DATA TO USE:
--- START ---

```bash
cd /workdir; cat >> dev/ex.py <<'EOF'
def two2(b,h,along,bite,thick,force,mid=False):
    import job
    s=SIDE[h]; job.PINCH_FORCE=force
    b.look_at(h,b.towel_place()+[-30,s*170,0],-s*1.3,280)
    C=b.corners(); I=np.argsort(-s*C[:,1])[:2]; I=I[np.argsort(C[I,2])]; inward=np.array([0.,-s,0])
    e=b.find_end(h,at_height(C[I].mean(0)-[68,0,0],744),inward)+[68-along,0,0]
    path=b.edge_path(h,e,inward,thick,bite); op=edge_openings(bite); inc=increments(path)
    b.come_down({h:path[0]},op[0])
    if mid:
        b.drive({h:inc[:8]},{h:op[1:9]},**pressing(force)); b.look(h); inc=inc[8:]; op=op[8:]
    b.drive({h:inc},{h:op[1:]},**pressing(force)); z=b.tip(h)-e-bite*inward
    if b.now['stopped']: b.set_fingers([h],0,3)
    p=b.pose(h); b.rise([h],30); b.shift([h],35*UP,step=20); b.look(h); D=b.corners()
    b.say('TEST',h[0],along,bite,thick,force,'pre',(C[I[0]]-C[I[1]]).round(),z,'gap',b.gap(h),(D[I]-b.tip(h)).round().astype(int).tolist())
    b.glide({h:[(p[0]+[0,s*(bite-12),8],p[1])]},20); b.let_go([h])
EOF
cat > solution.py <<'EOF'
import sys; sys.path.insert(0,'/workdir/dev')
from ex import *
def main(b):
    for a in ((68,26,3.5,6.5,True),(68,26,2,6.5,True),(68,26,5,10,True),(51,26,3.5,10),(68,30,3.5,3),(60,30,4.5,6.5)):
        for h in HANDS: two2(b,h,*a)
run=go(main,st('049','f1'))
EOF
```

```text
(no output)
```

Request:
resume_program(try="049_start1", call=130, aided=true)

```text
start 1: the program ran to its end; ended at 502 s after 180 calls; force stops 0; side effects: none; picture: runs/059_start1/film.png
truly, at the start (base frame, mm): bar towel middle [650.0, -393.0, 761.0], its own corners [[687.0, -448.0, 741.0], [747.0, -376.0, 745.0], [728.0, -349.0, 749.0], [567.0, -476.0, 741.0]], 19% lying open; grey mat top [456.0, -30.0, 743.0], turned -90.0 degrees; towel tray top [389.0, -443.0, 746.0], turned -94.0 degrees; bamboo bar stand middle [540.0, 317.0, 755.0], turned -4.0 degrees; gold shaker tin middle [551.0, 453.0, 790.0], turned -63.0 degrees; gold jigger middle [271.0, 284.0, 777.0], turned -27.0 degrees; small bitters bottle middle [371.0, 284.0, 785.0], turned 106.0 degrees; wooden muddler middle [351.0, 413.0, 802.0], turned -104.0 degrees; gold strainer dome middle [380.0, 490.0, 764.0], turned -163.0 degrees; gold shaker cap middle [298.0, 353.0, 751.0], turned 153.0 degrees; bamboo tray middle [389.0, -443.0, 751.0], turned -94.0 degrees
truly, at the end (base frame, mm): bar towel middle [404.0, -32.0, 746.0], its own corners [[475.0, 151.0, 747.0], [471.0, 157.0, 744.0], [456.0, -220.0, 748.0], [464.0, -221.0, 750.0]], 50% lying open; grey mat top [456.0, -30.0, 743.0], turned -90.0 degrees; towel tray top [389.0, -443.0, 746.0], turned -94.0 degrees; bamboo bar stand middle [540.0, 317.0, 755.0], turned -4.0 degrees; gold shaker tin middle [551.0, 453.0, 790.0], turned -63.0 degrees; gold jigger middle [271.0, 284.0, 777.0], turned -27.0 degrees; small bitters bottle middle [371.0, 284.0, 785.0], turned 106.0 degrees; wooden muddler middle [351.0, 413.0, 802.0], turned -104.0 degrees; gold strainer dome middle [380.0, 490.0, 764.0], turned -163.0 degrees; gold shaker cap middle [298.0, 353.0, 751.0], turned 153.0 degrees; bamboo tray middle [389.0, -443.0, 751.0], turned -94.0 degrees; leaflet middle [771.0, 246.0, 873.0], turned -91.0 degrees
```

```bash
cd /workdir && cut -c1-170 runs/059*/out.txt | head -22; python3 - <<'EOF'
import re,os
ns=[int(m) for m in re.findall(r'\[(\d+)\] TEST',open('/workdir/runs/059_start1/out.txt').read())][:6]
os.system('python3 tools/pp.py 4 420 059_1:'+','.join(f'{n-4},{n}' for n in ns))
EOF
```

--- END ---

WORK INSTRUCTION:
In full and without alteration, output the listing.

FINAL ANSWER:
```bash
cd /workdir; cat >> dev/ex.py <<'EOF'
def two2(b,h,along,bite,thick,force,mid=False):
    import job
    s=SIDE[h]; job.PINCH_FORCE=force
    b.look_at(h,b.towel_place()+[-30,s*170,0],-s*1.3,280)
    C=b.corners(); I=np.argsort(-s*C[:,1])[:2]; I=I[np.argsort(C[I,2])]; inward=np.array([0.,-s,0])
    e=b.find_end(h,at_height(C[I].mean(0)-[68,0,0],744),inward)+[68-along,0,0]
    path=b.edge_path(h,e,inward,thick,bite); op=edge_openings(bite); inc=increments(path)
    b.come_down({h:path[0]},op[0])
    if mid:
        b.drive({h:inc[:8]},{h:op[1:9]},**pressing(force)); b.look(h); inc=inc[8:]; op=op[8:]
    b.drive({h:inc},{h:op[1:]},**pressing(force)); z=b.tip(h)-e-bite*inward
    if b.now['stopped']: b.set_fingers([h],0,3)
    p=b.pose(h); b.rise([h],30); b.shift([h],35*UP,step=20); b.look(h); D=b.corners()
    b.say('TEST',h[0],along,bite,thick,force,'pre',(C[I[0]]-C[I[1]]).round(),z,'gap',b.gap(h),(D[I]-b.tip(h)).round().astype(int).tolist())
    b.glide({h:[(p[0]+[0,s*(bite-12),8],p[1])]},20); b.let_go([h])
EOF
cat > solution.py <<'EOF'
import sys; sys.path.insert(0,'/workdir/dev')
from ex import *
def main(b):
    for a in ((68,26,3.5,6.5,True),(68,26,2,6.5,True),(68,26,5,10,True),(51,26,3.5,10),(68,30,3.5,3),(60,30,4.5,6.5)):
        for h in HANDS: two2(b,h,*a)
run=go(main,st('049','f1'))
EOF
```

```text
(no output)
```

Request:
resume_program(try="049_start1", call=130, aided=true)

```text
start 1: the program ran to its end; ended at 502 s after 180 calls; force stops 0; side effects: none; picture: runs/059_start1/film.png
truly, at the start (base frame, mm): bar towel middle [650.0, -393.0, 761.0], its own corners [[687.0, -448.0, 741.0], [747.0, -376.0, 745.0], [728.0, -349.0, 749.0], [567.0, -476.0, 741.0]], 19% lying open; grey mat top [456.0, -30.0, 743.0], turned -90.0 degrees; towel tray top [389.0, -443.0, 746.0], turned -94.0 degrees; bamboo bar stand middle [540.0, 317.0, 755.0], turned -4.0 degrees; gold shaker tin middle [551.0, 453.0, 790.0], turned -63.0 degrees; gold jigger middle [271.0, 284.0, 777.0], turned -27.0 degrees; small bitters bottle middle [371.0, 284.0, 785.0], turned 106.0 degrees; wooden muddler middle [351.0, 413.0, 802.0], turned -104.0 degrees; gold strainer dome middle [380.0, 490.0, 764.0], turned -163.0 degrees; gold shaker cap middle [298.0, 353.0, 751.0], turned 153.0 degrees; bamboo tray middle [389.0, -443.0, 751.0], turned -94.0 degrees
truly, at the end (base frame, mm): bar towel middle [404.0, -32.0, 746.0], its own corners [[475.0, 151.0, 747.0], [471.0, 157.0, 744.0], [456.0, -220.0, 748.0], [464.0, -221.0, 750.0]], 50% lying open; grey mat top [456.0, -30.0, 743.0], turned -90.0 degrees; towel tray top [389.0, -443.0, 746.0], turned -94.0 degrees; bamboo bar stand middle [540.0, 317.0, 755.0], turned -4.0 degrees; gold shaker tin middle [551.0, 453.0, 790.0], turned -63.0 degrees; gold jigger middle [271.0, 284.0, 777.0], turned -27.0 degrees; small bitters bottle middle [371.0, 284.0, 785.0], turned 106.0 degrees; wooden muddler middle [351.0, 413.0, 802.0], turned -104.0 degrees; gold strainer dome middle [380.0, 490.0, 764.0], turned -163.0 degrees; gold shaker cap middle [298.0, 353.0, 751.0], turned 153.0 degrees; bamboo tray middle [389.0, -443.0, 751.0], turned -94.0 degrees; leaflet middle [771.0, 246.0, 873.0], turned -91.0 degrees
```

```bash
cd /workdir && cut -c1-170 runs/059*/out.txt | head -22; python3 - <<'EOF'
import re,os
ns=[int(m) for m in re.findall(r'\[(\d+)\] TEST',open('/workdir/runs/059_start1/out.txt').read())][:6]
os.system('python3 tools/pp.py 4 420 059_1:'+','.join(f'{n-4},{n}' for n in ns))
EOF
```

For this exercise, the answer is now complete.